觀父在父母教育中一直充當的是慈父角色,因此觀致對父親的依賴多過於母親,也更加親近父親。

她出嫁的時候,觀父都沒有說過什麽,都是笑著送她出去的,但是這次觀致有些難受,她剛剛從暗道出來的時候,很明顯的看到爸爸鬢邊的白發早已多到染發都遮蓋不住了。

他老了,卻還要說是她堅實的後盾。

“快走吧,別讓人家等久了。”

汽車駛出,後視鏡的父親漸行漸遠,觀致一瞬間感覺到歲月的冷情和生命的脆弱。

“看看你爸給你的是什麽。”吳羨吟覷了一眼觀致手裏捏著的包。

觀致這才後知後覺想起自己手裏的東西。

“對了,現在我們先去哪裏?”吳羨吟左轉慢速進入匝道,問道。

“先去見一個人,在聚源匯茶室。”

觀致從小包裏拿出來一個充電寶,是滿格電的,後面還有一張紙,折疊放著。

裏面還包著一張U盤。

“她走了?”

觀父點頭,“你就非得跟女兒這麽別扭的犟著,明明是你放她走,還要我來做,你說說你這是何苦呢?”

劉藝雯背對著觀父一言不發,過了一會兒低低地說:“她看到我會不舒服的。”

觀父只是嘆氣再沒說話。

此時的觀致看著那張紙條一時失語不知道該作何反應。

吳羨吟湊過來瞄了一眼,“你媽給你道歉了?”

觀致捏著紙皺了幾分,“不算吧。”

不過這還是觀致第一次收到劉藝雯給她留紙條,她向來是有事直說,從來不搞這套。

——

今日之事,我早已知道,也明白易珩昱絕沒做過此事,我一直對你嚴厲,無非希望你能夠過得更好走得更高,但或許是我的執念讓你沒有感受過母愛,媽媽很抱歉,但這或許是我們家世代的懲罰吧,媽媽小時候也和你一樣長大,所以從未覺得這樣有什麽不妥,希望你可以不記恨媽媽,不求原諒。

萬事有因有果,善惡輪回不會傷及無辜,你放心去做,觀家就在身後。

觀致心情五味雜陳,吳羨吟騰出手捏捏她的掌心。

“慢慢來,能解開總歸是在往好的方向發展的,順其自然就行了。”

現在也只能這樣了。

觀致捏著U盤,問吳羨吟:“你車上有電腦麽?我看看這裏面是什麽東西。”

說不定是對易珩昱有用的東西,那就天助她也了。

吳羨吟:“等下,我電腦扔後備箱了,一會兒到地方給你拿。”

到聚源匯已經是晚上七點鐘,易固清已經等在那裏了。

觀致有些不好意思:“抱歉大哥,一些事情所以來晚了。

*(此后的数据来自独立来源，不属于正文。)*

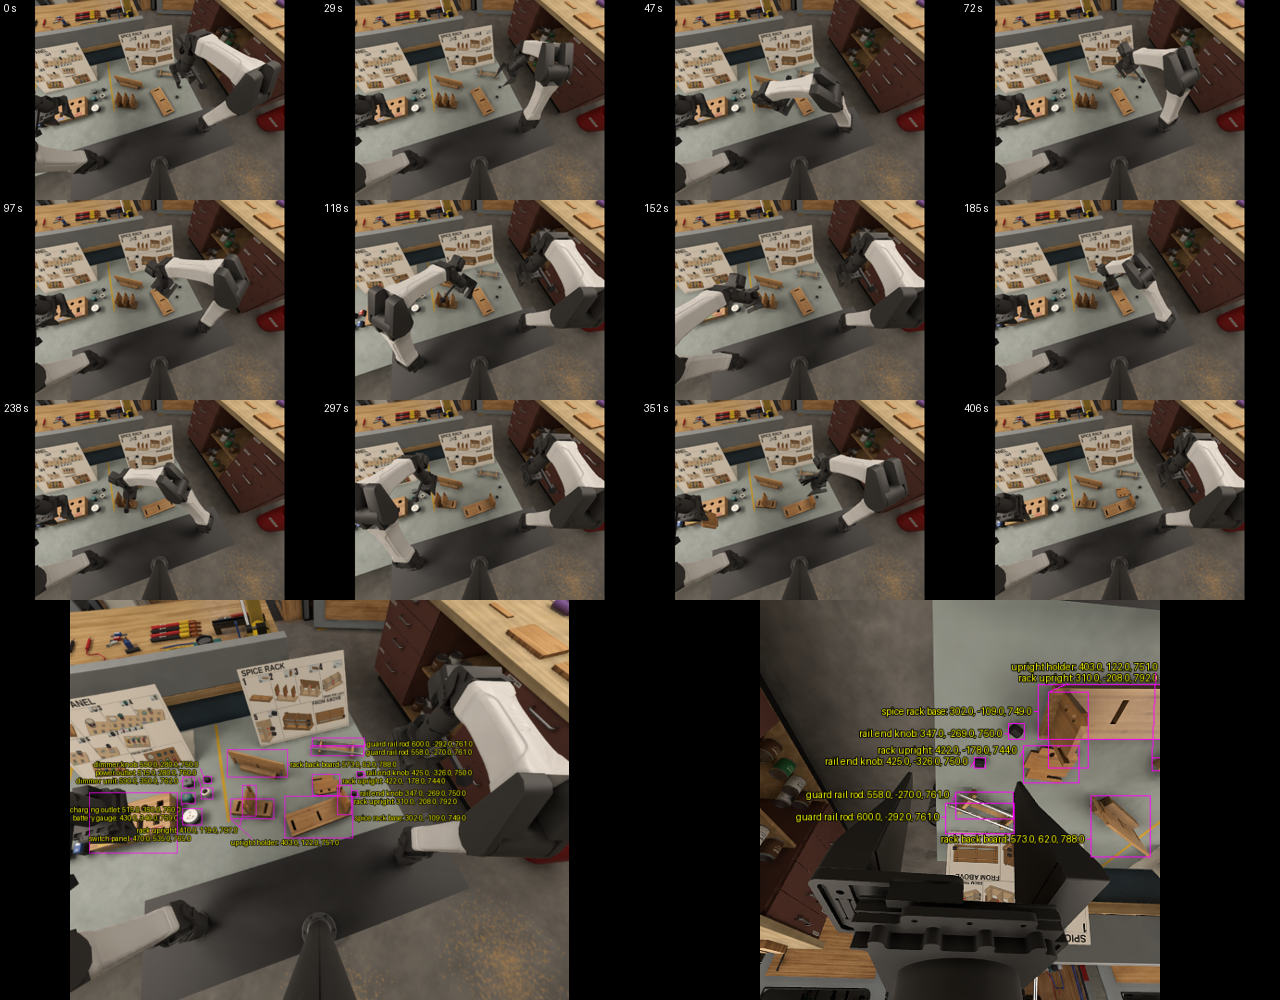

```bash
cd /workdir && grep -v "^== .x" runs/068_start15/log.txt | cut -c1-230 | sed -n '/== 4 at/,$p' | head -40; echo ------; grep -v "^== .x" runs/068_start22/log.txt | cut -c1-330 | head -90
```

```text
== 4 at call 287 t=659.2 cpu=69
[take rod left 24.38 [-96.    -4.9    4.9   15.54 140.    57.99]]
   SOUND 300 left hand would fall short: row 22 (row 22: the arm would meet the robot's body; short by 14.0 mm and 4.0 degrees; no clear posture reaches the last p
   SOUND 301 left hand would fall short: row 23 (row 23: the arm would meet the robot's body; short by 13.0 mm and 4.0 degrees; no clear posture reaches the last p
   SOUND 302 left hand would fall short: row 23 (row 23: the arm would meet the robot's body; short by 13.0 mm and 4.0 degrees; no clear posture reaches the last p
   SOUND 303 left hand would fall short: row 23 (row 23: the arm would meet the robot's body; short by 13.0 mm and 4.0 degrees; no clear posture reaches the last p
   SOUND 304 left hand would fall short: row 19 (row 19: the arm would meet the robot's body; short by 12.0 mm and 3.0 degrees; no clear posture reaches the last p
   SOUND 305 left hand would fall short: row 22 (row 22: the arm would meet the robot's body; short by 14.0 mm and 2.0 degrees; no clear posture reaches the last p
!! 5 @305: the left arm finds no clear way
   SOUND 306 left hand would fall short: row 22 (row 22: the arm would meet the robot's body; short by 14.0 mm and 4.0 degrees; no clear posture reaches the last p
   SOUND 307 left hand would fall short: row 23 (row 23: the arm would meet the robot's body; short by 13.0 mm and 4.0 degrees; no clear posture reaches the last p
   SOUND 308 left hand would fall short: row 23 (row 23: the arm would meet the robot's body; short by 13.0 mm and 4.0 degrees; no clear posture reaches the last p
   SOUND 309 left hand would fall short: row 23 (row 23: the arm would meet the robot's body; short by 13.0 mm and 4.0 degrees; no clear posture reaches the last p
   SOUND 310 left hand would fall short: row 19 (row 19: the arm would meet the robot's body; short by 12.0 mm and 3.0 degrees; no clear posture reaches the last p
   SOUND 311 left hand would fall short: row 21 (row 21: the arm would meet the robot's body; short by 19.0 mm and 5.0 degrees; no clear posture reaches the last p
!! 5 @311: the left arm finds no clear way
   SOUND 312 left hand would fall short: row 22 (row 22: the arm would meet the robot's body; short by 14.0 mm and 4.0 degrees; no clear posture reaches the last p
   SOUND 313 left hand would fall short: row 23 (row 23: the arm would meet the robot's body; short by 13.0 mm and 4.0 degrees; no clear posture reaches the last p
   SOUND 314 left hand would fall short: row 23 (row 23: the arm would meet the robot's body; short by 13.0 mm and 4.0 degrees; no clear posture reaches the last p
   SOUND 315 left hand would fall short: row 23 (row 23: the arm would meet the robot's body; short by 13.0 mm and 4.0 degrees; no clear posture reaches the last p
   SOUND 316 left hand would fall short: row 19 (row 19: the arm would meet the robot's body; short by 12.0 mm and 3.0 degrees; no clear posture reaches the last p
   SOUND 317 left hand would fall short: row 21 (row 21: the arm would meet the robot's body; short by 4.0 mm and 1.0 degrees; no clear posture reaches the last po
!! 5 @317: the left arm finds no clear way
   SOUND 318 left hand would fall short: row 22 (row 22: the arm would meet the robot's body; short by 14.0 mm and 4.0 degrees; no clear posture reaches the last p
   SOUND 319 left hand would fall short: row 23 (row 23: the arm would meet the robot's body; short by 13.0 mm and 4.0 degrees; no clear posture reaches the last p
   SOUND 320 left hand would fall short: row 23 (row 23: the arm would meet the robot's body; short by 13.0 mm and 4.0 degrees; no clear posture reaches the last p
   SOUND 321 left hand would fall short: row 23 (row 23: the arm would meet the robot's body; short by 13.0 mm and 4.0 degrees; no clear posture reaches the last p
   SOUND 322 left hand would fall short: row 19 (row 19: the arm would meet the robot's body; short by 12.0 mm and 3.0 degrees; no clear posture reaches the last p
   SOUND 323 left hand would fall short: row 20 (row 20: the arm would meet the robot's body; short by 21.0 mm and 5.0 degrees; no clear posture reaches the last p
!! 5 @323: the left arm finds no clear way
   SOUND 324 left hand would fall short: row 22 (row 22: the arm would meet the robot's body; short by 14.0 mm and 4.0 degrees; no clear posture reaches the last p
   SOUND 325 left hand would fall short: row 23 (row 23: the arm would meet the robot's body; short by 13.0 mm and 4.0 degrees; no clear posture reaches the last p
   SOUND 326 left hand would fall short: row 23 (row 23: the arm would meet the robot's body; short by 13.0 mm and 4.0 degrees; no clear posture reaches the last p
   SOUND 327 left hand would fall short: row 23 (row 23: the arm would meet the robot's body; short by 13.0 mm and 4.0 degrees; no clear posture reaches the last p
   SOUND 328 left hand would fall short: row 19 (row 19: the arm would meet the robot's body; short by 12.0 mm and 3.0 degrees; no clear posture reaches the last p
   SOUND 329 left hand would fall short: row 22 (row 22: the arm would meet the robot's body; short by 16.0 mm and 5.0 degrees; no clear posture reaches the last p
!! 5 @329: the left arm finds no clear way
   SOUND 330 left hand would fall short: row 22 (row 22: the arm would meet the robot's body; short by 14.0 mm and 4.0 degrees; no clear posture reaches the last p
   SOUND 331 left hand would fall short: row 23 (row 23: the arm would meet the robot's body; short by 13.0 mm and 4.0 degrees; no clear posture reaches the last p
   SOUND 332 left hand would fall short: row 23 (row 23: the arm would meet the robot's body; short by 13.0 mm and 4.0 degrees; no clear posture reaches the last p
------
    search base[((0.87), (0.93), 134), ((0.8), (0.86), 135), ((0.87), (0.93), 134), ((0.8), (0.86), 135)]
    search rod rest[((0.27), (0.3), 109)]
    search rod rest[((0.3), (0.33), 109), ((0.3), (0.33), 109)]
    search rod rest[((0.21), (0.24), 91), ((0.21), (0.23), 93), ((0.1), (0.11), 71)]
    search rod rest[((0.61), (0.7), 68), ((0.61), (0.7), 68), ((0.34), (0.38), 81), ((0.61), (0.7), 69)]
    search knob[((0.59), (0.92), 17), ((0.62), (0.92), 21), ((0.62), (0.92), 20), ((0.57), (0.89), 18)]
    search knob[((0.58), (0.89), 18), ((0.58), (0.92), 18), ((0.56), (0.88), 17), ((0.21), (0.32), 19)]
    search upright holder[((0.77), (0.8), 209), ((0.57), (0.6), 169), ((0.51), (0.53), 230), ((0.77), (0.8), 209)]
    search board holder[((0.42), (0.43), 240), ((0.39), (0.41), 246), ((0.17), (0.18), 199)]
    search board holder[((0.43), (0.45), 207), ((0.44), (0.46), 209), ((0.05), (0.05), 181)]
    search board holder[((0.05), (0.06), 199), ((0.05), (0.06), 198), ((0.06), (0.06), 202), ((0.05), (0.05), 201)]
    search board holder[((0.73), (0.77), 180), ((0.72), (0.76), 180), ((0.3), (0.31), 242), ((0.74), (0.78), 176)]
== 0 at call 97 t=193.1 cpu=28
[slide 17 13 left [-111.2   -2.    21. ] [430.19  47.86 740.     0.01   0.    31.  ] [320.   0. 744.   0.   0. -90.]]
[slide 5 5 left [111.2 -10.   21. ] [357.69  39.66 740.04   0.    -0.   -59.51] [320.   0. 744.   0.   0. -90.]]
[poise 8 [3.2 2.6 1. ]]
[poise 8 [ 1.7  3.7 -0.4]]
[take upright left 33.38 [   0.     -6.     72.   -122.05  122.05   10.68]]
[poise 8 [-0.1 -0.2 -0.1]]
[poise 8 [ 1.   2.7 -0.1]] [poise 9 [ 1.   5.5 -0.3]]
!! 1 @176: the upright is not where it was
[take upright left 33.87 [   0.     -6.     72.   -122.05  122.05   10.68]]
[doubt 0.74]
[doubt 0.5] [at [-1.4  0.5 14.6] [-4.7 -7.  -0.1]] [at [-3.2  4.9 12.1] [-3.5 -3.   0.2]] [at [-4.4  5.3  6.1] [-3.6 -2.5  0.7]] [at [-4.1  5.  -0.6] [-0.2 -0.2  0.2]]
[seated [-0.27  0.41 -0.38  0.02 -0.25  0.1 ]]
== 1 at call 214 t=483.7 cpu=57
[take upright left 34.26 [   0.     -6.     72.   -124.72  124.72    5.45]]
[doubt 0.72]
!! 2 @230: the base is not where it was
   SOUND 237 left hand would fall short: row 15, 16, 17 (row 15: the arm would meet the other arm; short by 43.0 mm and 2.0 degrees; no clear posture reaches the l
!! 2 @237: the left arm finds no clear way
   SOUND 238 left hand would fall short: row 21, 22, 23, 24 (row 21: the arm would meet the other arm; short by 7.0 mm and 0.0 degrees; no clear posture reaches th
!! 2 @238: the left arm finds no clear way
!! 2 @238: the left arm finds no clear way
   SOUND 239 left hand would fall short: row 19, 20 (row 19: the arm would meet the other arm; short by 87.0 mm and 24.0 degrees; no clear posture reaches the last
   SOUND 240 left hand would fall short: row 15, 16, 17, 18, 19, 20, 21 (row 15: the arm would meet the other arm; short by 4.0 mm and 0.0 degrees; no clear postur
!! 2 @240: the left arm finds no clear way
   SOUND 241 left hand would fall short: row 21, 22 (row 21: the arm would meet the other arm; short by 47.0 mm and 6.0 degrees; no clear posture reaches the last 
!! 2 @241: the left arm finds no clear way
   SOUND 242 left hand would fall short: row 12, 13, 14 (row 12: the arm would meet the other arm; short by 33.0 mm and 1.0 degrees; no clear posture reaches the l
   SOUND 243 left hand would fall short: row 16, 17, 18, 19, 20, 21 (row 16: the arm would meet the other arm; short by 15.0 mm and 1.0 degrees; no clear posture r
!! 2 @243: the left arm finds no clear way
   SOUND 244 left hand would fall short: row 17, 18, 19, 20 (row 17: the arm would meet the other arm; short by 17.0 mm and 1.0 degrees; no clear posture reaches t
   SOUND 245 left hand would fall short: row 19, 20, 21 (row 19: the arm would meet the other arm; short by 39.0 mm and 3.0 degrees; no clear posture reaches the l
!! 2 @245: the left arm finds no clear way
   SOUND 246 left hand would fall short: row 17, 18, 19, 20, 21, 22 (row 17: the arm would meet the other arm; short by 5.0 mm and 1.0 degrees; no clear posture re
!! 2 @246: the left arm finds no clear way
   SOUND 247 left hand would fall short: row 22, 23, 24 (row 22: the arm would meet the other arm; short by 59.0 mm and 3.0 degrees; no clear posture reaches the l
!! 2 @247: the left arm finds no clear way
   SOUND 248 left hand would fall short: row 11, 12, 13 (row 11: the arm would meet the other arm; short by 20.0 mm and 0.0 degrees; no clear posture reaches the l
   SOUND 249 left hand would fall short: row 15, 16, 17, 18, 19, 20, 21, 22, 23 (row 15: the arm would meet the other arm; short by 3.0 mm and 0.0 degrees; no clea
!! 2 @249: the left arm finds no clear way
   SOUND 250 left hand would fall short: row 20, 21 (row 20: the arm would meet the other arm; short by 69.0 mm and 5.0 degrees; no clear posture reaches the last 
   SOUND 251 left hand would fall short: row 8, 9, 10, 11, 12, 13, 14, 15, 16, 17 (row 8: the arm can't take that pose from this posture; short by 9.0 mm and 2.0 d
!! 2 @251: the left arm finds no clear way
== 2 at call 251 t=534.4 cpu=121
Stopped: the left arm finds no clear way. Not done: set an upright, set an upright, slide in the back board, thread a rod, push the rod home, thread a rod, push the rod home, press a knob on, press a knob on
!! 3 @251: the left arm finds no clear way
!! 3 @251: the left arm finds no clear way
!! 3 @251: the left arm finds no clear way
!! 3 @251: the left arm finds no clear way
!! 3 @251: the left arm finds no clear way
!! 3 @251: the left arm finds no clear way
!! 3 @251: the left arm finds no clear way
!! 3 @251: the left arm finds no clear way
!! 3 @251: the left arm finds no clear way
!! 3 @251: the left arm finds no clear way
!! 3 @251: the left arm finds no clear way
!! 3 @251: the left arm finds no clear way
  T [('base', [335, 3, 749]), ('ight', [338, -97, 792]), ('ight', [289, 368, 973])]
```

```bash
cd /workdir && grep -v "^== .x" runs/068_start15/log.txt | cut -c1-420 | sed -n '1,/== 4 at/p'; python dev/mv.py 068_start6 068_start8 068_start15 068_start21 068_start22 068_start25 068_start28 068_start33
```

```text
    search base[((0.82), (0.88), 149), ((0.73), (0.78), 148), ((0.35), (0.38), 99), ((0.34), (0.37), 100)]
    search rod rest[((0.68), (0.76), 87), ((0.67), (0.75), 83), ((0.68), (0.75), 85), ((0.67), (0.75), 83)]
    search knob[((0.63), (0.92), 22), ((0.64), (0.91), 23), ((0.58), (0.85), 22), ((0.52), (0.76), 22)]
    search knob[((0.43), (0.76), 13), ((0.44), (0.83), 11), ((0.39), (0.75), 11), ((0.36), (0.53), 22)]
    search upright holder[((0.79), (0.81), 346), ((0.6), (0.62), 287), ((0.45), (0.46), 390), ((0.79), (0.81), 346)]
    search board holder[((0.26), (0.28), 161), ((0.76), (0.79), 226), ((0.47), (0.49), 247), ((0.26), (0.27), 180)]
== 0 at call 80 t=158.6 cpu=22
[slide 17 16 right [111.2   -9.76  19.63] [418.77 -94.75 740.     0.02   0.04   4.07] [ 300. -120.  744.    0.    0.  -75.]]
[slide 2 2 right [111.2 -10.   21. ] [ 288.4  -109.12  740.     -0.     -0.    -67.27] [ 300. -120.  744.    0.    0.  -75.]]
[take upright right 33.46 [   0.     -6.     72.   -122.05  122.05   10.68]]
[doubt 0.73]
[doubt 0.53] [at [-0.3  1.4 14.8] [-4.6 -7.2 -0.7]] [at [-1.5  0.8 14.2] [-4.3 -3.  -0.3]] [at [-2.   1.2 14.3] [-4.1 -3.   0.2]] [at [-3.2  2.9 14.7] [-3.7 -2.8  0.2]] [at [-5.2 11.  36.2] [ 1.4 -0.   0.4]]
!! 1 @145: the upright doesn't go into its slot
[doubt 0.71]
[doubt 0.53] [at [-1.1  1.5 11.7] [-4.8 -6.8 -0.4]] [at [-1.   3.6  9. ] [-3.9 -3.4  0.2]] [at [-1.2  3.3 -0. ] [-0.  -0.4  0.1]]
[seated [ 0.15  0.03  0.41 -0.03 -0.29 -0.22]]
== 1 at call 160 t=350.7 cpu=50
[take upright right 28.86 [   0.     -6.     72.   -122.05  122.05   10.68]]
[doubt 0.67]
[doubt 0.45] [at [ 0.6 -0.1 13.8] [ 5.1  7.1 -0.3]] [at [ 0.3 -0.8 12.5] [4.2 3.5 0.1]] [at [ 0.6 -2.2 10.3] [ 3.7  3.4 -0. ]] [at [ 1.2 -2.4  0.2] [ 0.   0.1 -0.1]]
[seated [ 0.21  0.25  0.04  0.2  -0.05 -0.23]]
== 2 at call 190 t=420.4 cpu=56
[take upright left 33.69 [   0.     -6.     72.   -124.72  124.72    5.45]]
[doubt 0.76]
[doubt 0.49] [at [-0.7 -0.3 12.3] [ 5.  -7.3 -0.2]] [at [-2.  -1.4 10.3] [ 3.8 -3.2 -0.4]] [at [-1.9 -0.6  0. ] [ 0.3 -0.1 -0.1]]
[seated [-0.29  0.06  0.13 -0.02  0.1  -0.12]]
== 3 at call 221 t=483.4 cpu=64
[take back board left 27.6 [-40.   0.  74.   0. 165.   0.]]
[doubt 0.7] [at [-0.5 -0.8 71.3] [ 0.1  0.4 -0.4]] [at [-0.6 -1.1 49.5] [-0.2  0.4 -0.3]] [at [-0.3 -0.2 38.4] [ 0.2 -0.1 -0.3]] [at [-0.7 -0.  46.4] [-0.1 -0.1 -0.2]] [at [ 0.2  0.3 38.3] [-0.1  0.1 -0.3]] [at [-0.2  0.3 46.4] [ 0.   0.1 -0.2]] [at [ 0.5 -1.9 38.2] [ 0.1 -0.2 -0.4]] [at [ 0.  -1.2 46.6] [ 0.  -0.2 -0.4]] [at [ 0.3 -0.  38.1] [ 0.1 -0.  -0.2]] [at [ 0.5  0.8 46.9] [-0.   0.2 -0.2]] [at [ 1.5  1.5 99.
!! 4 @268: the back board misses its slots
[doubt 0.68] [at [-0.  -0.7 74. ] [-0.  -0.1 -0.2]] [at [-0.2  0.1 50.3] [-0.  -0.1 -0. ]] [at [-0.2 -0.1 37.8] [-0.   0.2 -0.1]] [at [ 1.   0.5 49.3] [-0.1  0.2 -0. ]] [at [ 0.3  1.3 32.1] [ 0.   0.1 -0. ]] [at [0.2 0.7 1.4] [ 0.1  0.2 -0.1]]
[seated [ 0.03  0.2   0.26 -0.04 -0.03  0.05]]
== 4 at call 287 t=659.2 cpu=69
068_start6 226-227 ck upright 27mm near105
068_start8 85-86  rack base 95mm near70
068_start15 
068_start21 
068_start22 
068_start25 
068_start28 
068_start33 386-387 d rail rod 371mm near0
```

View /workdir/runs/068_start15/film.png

”

易固清註意到觀致身後的吳羨吟,沒有訝異,良好的教養讓他沒有任何不合時宜的反應。

“沒事,你們坐吧,想喝點什麽,直接點。”他招來侍者,給她們上了新茶。

“我知道你是因為阿昱的事情來找我的,”易固清沒有顧左右而言他,“我也有關於阿昱的事情想跟你說。”

吳羨吟從榻榻米上站起來:“我先去趟洗手間,你們聊。”

此刻聊得內容就不是她適合一起聽的了,這點避嫌她還是知道的。

觀致將吳羨吟的包挪到自己身邊。

“大哥你說。”

易固清似乎在組織措辭,又或許是在猶豫。

“這件經濟犯罪,和阿昱沒有關系,你應該能猜出來,是有人在故意陷害,目的很明確,就是要將他的書嵐集團收入囊中。”

他停頓了一下,壓低聲音,環顧四周,確定再無旁人。

“而想要將它收入囊中許久的人只有一個。”

易固清指尖沾上茶水,在紅木桌上緩緩寫下幾個字,觀致凝視著那個名字,表情微妙。

易克禮。

一個父親,要置自己的兒子於死地啊。